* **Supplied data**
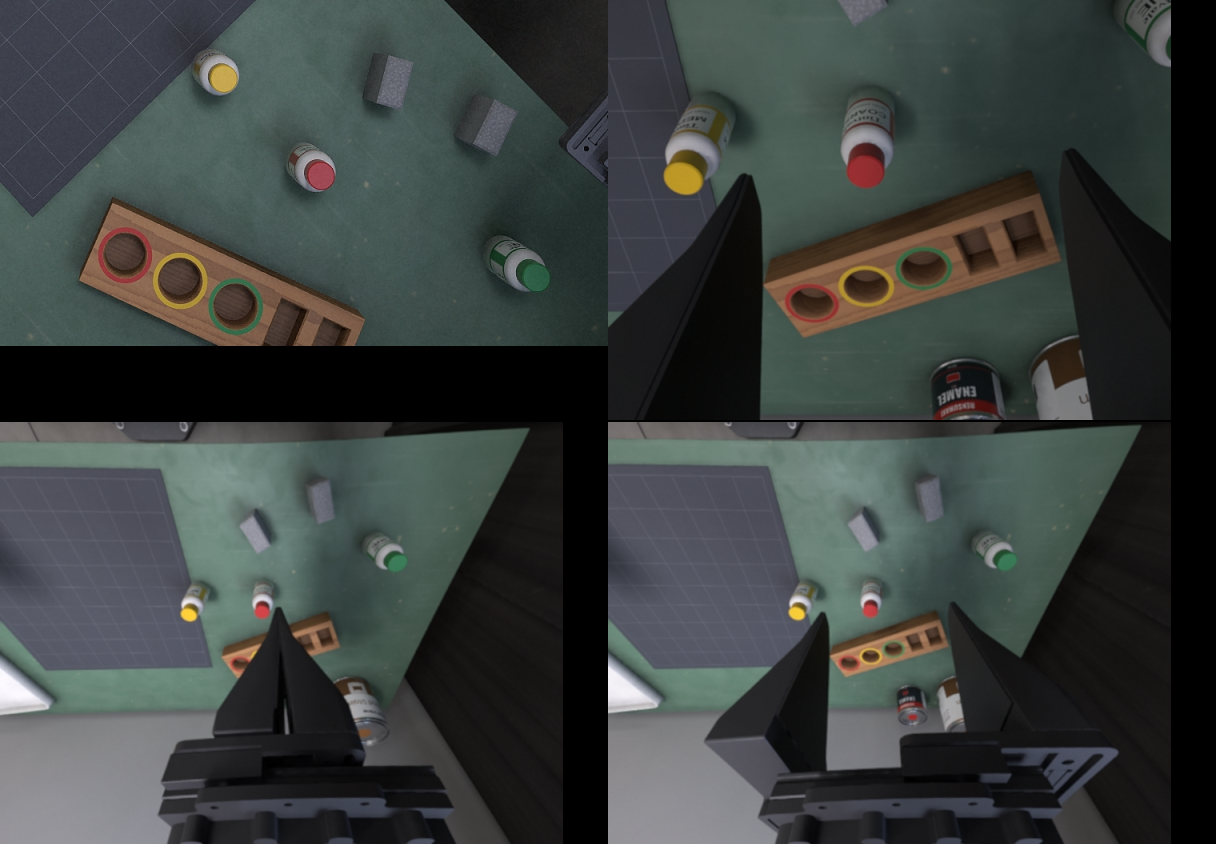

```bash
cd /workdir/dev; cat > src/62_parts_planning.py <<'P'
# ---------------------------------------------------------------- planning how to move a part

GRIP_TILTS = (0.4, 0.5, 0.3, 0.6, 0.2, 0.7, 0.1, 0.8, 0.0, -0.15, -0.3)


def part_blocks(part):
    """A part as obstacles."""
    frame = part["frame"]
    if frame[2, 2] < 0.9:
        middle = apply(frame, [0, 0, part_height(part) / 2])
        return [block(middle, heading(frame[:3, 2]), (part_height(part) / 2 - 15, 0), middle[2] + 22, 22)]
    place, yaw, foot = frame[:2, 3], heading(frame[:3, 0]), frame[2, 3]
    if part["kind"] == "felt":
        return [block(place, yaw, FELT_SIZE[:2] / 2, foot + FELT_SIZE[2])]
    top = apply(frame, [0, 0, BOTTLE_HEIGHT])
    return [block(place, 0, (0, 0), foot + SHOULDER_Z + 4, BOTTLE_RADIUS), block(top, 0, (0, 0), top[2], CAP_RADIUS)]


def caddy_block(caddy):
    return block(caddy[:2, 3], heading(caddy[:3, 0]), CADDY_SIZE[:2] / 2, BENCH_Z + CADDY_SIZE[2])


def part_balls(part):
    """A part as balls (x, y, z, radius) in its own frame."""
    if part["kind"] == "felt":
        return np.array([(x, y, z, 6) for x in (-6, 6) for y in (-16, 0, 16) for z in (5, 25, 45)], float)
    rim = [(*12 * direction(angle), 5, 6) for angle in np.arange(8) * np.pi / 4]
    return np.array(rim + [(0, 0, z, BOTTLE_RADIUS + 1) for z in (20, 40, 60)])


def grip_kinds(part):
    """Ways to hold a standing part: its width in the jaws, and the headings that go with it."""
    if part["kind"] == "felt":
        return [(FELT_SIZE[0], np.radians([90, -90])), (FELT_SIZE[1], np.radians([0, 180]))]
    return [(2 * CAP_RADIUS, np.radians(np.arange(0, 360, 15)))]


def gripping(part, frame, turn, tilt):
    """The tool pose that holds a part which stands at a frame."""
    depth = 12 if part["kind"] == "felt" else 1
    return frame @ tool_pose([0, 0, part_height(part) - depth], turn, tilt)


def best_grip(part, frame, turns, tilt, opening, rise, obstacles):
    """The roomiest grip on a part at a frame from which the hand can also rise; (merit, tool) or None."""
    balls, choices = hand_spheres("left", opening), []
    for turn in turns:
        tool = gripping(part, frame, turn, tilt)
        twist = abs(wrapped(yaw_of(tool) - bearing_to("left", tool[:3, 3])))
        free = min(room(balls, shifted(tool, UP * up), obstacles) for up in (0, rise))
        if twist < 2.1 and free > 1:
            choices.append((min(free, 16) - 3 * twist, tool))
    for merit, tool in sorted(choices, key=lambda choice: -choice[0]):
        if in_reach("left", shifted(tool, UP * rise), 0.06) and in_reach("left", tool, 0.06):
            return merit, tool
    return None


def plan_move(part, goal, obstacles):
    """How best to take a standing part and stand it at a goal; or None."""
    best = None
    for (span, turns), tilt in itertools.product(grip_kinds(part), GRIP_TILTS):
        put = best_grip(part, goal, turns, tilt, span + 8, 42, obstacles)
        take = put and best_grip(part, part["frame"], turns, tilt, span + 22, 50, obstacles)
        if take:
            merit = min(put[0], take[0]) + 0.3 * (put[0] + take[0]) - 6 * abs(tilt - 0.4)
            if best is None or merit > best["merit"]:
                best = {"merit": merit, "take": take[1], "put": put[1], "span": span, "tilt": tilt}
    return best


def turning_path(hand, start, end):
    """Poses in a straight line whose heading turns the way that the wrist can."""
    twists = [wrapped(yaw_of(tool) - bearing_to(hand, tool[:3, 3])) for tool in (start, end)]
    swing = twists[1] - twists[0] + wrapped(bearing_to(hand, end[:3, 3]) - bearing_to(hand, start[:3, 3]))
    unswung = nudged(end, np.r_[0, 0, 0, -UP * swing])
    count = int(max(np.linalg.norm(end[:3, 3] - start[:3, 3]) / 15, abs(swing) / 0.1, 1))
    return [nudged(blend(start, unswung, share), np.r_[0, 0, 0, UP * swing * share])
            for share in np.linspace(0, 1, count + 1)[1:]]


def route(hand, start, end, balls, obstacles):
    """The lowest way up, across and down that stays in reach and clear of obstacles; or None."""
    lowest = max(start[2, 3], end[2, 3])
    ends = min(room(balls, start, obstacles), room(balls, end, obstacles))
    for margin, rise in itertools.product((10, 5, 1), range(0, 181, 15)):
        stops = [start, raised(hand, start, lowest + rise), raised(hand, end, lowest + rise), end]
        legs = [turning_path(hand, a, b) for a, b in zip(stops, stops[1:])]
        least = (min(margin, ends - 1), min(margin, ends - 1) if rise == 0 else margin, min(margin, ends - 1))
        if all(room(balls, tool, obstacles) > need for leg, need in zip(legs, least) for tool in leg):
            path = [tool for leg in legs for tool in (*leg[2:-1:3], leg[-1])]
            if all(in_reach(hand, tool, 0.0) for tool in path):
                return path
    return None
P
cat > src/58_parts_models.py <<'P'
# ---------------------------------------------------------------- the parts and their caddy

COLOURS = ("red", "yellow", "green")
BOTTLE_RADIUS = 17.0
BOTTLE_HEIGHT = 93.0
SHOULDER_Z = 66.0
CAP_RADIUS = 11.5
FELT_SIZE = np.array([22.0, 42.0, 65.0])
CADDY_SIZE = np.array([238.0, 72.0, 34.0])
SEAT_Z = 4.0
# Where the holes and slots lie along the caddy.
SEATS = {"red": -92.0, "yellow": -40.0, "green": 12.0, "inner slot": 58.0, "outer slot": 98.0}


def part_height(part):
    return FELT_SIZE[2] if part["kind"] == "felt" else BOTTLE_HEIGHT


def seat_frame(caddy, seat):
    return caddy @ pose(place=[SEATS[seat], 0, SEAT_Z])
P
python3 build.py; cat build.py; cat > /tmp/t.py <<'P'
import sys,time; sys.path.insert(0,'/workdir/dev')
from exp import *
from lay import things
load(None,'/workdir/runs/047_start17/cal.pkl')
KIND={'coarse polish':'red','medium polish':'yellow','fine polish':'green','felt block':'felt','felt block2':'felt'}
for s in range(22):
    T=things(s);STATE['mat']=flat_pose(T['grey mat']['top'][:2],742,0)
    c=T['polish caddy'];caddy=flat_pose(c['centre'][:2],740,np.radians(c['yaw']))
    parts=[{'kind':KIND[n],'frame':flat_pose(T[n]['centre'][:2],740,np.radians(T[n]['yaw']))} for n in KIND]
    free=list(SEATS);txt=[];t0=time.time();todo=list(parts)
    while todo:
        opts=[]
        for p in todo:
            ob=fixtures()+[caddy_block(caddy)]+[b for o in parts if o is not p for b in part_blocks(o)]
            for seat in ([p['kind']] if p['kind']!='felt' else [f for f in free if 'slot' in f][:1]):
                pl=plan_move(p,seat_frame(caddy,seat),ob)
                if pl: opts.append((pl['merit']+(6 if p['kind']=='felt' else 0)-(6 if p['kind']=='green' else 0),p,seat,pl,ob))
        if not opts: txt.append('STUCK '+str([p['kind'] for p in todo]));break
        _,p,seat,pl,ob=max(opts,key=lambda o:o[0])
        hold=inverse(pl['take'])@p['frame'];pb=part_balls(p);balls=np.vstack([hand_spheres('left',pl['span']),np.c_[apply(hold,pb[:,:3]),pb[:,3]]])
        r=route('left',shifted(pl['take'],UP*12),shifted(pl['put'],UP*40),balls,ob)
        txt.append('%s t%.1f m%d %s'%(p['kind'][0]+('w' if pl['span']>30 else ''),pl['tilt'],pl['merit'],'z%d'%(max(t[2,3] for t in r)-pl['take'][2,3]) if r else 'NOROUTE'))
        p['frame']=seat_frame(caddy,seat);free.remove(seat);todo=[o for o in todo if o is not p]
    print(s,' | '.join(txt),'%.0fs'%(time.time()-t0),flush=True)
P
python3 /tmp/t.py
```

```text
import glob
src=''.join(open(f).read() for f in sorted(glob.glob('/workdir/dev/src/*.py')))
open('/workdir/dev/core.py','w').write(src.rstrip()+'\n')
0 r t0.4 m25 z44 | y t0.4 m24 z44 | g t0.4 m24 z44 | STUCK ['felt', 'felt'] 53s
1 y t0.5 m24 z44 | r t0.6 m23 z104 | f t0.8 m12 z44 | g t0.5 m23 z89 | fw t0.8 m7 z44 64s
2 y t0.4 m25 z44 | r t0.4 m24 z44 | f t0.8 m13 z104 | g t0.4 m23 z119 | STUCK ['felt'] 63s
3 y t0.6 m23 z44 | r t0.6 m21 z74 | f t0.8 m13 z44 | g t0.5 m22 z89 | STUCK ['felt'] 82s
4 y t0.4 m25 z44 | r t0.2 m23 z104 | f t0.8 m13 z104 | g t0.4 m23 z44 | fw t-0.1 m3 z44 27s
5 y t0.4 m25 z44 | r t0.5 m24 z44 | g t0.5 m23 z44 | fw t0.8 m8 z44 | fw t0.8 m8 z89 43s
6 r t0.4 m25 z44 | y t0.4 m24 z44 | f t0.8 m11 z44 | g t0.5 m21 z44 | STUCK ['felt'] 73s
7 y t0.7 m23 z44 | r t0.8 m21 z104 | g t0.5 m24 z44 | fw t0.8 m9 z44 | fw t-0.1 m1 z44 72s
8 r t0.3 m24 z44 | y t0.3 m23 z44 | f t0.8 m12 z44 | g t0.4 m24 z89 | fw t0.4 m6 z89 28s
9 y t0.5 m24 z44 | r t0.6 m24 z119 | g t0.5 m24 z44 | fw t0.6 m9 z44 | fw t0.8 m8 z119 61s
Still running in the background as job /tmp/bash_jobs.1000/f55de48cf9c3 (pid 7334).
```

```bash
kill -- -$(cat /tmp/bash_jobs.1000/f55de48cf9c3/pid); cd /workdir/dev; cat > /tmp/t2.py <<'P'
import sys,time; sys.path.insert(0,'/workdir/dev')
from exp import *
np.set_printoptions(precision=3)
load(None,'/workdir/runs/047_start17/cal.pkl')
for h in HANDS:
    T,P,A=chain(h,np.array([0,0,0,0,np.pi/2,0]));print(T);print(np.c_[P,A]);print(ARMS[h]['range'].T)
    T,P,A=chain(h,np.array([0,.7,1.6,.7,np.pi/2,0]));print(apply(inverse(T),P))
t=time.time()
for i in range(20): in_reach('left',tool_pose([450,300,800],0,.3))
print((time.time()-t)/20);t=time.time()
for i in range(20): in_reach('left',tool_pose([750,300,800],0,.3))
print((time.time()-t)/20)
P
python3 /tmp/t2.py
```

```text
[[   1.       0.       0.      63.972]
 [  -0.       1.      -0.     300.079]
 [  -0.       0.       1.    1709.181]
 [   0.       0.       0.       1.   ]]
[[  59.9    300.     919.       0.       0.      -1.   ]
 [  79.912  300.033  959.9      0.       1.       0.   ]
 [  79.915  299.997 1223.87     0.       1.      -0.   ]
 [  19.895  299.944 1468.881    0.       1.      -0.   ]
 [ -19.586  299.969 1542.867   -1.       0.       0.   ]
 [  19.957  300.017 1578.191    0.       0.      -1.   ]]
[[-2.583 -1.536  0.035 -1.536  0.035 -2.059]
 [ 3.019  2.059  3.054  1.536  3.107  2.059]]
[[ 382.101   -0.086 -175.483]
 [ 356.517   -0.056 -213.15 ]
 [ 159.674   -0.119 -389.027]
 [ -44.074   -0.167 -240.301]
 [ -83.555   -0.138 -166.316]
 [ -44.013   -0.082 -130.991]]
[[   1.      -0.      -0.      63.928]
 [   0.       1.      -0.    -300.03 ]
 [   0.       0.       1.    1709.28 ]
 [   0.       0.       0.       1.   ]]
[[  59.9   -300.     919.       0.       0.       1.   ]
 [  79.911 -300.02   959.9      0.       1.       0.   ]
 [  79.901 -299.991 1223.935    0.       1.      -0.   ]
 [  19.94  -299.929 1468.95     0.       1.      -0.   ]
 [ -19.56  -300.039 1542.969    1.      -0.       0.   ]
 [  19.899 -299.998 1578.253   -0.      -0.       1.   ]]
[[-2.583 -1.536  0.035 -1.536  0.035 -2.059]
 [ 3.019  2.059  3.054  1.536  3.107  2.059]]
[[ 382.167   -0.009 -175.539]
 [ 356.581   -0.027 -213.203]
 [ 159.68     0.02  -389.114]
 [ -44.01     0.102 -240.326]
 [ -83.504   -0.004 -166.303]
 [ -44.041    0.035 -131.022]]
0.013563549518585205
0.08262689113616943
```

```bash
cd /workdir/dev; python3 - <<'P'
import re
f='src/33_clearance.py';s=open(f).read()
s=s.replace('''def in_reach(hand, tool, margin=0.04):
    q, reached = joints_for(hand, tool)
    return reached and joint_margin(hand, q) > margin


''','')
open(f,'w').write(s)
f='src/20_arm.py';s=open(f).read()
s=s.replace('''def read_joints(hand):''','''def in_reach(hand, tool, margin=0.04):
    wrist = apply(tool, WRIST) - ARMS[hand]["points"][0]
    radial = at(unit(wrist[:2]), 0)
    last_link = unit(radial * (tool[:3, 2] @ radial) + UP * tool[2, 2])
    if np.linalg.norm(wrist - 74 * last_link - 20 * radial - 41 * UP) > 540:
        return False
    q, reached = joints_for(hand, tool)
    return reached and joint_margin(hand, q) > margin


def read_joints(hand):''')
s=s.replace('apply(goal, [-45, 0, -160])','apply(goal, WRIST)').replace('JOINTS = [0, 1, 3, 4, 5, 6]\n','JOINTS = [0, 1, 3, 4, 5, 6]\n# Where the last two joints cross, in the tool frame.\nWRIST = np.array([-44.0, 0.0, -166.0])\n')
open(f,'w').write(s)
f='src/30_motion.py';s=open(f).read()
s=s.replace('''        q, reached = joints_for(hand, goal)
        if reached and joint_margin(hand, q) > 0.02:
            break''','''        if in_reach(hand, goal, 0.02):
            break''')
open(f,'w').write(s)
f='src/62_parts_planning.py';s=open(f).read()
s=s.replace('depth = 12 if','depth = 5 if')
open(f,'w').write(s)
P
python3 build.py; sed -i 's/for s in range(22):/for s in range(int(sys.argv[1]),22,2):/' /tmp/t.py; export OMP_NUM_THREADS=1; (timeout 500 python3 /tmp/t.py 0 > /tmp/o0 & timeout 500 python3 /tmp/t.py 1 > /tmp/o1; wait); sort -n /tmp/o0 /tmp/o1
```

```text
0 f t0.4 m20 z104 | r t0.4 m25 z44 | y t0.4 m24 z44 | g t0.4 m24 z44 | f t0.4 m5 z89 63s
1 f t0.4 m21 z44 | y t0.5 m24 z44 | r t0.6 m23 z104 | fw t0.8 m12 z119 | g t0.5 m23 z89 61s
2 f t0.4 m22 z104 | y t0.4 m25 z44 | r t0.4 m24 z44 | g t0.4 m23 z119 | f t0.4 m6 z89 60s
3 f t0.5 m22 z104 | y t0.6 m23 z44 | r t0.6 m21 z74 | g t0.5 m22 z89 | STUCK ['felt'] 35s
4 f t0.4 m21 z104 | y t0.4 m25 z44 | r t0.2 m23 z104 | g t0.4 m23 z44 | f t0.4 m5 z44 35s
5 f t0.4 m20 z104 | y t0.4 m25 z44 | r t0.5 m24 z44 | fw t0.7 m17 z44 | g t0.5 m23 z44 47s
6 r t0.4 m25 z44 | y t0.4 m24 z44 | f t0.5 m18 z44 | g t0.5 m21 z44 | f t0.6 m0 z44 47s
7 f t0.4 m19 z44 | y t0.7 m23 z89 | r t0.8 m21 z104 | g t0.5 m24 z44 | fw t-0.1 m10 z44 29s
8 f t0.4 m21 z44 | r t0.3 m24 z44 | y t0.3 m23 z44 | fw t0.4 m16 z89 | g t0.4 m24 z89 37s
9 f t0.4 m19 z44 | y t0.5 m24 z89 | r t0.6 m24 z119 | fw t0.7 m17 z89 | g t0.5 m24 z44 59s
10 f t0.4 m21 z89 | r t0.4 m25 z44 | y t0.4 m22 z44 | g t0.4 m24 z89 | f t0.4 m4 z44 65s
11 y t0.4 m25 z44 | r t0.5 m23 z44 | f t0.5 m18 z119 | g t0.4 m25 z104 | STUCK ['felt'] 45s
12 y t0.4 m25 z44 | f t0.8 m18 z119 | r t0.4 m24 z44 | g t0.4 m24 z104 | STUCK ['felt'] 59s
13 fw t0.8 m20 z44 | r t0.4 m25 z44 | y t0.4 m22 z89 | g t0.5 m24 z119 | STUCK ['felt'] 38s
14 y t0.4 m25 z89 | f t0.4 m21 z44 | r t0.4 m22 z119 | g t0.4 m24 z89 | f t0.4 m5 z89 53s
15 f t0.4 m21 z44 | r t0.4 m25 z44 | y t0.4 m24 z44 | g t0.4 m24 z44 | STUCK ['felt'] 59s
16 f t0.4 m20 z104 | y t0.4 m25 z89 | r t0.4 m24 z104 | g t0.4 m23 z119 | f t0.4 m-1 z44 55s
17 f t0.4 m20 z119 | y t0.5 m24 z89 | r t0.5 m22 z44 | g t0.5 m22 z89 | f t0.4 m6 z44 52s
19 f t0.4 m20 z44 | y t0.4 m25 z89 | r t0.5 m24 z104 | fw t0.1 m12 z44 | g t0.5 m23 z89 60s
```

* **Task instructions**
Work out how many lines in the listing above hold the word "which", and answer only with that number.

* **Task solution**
2